Experts are predicting that 2021 will be a banner year for home sales, with more sales expected than any year since 2006.
Yet many people looking to move to affordable locales or take advantage of historically low mortgage rates are already saddled with student loan debt. Nationwide, nearly 45 million Americans have outstanding student loans.
Having student loans doesn't mean you can't buy a home. "A substantial student loan balance will make buying a home a challenge, but it's still doable," says Lamar Watson, a certified financial planner and founder of Washington D.C.-based Dream Financial Planning.
Last year, 24% of all home-buyers reported having student loan debt, according to the National Association of Realtors. About 46% of homebuyers ages 22 to 29 had outstanding student loans while 38% of older millennials (ages 30 to 39) had student loan debt.
Those who have debt — including other forms, such as credit card debt, car loans and medical expenses — say it took an average of two additional years to save for a down payment.
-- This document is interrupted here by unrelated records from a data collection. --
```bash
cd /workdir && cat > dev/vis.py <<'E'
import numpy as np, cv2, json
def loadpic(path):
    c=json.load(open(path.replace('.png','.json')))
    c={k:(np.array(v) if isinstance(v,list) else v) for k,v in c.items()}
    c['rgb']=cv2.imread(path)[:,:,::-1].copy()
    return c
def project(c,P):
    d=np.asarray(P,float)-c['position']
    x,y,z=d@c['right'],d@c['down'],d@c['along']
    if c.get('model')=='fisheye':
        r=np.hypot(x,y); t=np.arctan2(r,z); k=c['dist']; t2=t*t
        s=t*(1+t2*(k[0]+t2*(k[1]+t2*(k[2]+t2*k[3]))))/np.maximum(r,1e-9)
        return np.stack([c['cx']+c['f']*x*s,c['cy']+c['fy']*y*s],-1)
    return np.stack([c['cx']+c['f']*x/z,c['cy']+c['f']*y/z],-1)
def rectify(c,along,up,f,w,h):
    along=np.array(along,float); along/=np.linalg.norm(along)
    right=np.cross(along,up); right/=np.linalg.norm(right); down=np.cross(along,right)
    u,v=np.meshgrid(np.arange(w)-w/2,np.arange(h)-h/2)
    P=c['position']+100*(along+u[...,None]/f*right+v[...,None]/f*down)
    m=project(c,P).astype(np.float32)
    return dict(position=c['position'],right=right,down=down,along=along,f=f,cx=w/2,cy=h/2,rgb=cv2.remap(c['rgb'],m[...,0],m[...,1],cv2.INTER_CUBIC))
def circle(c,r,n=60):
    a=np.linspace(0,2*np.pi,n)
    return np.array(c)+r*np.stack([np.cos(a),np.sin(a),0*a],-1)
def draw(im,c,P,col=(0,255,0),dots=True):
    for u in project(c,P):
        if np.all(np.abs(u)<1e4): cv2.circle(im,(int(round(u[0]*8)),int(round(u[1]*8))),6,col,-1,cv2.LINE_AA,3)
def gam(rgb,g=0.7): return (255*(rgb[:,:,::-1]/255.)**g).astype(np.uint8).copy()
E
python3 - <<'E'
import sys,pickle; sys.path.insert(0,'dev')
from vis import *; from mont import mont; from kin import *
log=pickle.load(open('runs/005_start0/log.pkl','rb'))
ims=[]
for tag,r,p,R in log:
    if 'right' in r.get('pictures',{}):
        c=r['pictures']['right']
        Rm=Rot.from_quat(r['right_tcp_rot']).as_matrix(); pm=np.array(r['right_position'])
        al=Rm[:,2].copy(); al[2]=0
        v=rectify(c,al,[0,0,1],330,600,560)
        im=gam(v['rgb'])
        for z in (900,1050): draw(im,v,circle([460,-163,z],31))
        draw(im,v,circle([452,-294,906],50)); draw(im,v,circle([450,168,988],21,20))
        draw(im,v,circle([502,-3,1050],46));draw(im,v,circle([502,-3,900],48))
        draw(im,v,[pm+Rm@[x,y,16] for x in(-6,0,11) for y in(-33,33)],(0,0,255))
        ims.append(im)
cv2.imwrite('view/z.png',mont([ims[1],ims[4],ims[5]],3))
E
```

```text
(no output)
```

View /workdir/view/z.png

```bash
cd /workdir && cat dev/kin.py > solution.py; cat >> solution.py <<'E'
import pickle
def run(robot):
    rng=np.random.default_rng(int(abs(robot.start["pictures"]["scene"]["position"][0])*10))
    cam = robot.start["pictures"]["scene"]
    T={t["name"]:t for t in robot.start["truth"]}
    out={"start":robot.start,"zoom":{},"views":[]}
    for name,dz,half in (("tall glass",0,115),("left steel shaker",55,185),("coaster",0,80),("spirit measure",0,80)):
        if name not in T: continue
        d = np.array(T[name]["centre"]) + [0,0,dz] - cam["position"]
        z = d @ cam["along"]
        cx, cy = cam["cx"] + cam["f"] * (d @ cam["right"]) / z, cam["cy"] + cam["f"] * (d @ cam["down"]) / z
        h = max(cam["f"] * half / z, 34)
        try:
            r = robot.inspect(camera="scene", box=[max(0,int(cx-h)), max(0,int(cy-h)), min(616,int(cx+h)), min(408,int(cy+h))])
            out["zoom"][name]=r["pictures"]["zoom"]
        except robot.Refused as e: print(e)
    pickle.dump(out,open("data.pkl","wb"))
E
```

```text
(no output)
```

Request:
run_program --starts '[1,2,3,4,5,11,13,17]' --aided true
In addition to making it harder to save, here's how else student loans can affect your ability to buy a home.
Student loans can "absolutely" have an impact on your ability to purchase a home, says certified financial planner Ryan Greiser.
That's because when you apply for a mortgage, lenders consider a number of factors to determine if you're a trustworthy borrower, including your debt-to-income ratio (DTI). To calculate your DTI, add up all the debt payments you owe on a monthly basis, including rent, car payments, credit card minimums and student loans. Then divide that by your gross monthly income (what you make before taxes). Bankrate and Zillow also offer helpful calculators.
Typically, in order to obtain a qualified mortgage, which is more stable and has certain protections for borrowers, including ensuring they have the ability to repay the loan, you cannot have a ratio above 43%, according to the Consumer Financial Protection Bureau.
Many lenders, however, have a much lower threshold. "If your student loans are taking up 20% of your income, it is very unlikely they will approve you for a monthly [mortgage] payment of 30% of your income," says Mark Struthers, a CFP and founder of Minnesota-based Sona Wealth.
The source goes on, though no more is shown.